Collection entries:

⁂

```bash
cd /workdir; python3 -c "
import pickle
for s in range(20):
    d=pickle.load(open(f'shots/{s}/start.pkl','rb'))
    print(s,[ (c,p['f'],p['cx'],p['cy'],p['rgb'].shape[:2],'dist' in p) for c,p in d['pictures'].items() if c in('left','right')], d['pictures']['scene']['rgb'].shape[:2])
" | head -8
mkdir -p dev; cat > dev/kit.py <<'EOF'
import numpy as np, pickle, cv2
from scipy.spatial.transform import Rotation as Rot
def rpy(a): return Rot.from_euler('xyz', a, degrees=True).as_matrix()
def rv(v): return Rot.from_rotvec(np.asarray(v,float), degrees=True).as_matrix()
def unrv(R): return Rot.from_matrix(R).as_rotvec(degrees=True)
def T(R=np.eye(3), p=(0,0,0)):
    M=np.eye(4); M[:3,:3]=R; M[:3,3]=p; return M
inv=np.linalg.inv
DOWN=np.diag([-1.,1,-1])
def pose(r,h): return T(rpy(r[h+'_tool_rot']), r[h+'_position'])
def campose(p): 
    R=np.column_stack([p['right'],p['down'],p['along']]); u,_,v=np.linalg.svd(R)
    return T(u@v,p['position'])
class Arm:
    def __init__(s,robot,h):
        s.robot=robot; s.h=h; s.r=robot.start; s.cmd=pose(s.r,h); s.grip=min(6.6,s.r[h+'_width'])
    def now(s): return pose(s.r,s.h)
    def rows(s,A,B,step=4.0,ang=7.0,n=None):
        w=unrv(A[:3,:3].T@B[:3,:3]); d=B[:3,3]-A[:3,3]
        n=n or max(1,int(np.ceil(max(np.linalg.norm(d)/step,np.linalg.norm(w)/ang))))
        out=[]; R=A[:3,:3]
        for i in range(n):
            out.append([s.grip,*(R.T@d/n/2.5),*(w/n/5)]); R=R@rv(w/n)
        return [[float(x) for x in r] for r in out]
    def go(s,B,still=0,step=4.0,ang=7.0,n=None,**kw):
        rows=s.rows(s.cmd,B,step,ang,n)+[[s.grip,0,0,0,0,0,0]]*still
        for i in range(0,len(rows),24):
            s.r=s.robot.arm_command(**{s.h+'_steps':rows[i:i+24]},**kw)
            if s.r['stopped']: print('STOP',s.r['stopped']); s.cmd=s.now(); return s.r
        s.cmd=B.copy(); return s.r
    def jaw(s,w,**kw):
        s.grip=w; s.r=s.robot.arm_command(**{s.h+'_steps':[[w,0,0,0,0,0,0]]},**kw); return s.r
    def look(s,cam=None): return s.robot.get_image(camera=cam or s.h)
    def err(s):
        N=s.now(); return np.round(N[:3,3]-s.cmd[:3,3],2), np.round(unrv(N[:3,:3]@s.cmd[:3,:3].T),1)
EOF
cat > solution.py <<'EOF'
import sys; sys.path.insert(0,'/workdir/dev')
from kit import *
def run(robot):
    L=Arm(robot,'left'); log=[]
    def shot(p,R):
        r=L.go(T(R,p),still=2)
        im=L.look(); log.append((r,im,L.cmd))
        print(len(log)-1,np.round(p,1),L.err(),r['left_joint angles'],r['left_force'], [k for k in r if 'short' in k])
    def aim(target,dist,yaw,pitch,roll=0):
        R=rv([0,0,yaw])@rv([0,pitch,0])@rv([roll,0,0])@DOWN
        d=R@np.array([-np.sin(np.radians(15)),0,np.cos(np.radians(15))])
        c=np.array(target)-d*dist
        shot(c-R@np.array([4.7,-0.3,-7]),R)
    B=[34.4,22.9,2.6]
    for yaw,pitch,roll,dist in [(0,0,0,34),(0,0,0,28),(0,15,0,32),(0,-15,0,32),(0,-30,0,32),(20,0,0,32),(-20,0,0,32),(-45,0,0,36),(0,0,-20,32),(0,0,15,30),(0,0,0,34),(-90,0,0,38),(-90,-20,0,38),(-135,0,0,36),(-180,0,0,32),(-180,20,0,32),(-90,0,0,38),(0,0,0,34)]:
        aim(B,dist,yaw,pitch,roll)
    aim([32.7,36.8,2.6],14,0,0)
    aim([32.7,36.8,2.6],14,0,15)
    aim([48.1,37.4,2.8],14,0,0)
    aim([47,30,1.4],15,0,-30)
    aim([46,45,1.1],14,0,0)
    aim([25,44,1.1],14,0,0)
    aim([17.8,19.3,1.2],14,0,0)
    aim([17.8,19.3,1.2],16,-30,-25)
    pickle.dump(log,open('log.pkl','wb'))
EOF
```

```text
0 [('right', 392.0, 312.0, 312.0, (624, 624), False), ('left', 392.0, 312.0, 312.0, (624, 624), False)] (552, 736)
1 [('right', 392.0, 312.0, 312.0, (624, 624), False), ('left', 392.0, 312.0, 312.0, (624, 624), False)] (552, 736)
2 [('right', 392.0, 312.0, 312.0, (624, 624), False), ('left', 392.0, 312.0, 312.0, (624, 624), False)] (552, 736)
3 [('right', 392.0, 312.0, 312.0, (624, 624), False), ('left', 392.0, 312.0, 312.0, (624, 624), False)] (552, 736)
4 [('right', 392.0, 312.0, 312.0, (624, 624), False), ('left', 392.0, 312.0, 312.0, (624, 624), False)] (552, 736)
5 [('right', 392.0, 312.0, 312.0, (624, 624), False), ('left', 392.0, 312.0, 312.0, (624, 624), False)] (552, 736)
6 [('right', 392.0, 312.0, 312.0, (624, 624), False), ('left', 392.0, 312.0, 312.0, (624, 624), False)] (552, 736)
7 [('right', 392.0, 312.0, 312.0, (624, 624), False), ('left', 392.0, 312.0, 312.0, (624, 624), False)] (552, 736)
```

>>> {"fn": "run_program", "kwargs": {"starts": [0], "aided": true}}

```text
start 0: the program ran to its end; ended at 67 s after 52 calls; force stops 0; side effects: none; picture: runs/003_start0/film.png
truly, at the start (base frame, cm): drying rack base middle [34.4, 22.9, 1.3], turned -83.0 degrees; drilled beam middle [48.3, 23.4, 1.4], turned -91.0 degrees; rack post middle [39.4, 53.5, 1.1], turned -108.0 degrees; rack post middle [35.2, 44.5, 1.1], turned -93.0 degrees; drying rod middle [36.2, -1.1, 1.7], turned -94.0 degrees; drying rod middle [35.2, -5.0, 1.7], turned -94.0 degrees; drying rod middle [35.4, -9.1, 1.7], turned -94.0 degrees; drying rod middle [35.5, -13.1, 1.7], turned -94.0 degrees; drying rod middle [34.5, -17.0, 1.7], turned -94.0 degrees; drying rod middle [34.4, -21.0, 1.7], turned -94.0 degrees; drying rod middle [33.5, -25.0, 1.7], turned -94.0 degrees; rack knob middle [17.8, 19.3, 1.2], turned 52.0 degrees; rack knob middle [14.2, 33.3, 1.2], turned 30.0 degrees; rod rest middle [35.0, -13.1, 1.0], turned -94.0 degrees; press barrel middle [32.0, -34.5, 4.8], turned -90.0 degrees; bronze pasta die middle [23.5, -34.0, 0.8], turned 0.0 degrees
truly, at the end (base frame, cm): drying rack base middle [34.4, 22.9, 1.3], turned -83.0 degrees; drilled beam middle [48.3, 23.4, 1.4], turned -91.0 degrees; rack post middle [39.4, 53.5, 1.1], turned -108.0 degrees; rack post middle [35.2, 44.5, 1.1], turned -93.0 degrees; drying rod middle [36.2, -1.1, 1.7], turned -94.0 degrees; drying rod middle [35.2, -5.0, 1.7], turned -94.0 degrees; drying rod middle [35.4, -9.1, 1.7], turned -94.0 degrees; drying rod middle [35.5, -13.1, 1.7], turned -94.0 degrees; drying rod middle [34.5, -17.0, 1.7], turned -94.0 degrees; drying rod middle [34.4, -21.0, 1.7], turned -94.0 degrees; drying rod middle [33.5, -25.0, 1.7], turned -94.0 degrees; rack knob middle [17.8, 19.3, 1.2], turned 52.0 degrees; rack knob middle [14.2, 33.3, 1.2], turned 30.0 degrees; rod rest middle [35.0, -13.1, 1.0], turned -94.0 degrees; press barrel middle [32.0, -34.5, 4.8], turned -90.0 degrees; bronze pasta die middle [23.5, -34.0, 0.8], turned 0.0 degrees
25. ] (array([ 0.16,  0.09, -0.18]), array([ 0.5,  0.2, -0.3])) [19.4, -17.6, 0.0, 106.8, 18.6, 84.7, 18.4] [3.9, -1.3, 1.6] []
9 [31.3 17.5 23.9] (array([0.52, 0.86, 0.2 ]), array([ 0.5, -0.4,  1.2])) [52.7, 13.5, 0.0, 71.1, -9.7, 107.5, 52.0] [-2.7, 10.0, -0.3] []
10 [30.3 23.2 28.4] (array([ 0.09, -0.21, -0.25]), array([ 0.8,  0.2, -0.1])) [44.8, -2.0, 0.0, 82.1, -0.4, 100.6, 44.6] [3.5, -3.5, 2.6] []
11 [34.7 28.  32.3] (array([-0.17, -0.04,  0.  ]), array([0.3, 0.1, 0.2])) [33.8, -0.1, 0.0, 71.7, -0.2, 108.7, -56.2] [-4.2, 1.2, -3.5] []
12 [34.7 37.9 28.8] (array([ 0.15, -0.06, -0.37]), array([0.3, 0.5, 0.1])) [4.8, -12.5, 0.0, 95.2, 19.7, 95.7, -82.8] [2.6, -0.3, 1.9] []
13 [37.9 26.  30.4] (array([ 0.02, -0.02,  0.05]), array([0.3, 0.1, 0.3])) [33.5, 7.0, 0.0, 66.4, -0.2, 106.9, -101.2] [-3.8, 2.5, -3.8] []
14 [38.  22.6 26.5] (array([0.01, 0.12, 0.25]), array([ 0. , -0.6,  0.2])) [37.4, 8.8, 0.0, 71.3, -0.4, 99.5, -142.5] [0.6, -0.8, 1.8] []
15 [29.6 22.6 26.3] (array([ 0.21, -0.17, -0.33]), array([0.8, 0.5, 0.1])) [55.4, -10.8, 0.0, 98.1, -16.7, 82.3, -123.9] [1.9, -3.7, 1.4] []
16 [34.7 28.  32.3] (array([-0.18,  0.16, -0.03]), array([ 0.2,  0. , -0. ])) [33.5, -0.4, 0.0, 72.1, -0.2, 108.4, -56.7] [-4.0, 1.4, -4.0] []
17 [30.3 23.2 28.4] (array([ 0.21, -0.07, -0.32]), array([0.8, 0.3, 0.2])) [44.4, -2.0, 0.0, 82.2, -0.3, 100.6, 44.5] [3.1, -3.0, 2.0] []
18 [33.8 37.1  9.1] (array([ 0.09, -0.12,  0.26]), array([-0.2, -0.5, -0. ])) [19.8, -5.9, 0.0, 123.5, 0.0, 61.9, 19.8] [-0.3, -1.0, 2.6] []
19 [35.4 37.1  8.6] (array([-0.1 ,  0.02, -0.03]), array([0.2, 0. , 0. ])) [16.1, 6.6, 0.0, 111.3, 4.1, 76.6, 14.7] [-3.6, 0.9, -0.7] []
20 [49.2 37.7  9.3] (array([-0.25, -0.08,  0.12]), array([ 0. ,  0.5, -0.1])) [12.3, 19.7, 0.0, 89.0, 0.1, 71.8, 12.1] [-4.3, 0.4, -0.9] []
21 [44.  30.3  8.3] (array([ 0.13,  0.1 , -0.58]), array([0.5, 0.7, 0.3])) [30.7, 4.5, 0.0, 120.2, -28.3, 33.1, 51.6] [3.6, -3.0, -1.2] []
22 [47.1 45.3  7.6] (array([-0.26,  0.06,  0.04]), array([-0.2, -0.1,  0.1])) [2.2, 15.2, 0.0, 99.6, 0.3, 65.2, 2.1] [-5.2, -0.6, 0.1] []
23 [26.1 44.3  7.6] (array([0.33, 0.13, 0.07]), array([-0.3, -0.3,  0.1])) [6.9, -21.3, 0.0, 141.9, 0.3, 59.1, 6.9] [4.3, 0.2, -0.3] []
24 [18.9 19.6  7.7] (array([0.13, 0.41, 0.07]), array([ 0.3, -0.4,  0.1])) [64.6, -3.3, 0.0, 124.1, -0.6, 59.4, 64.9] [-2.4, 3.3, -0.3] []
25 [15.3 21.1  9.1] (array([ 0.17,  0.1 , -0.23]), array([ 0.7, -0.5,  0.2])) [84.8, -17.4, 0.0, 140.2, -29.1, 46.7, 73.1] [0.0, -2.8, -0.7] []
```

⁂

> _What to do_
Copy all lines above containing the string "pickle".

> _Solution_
import pickle
    d=pickle.load(open(f'shots/{s}/start.pkl','rb'))
import numpy as np, pickle, cv2
    pickle.dump(log,open('log.pkl','wb'))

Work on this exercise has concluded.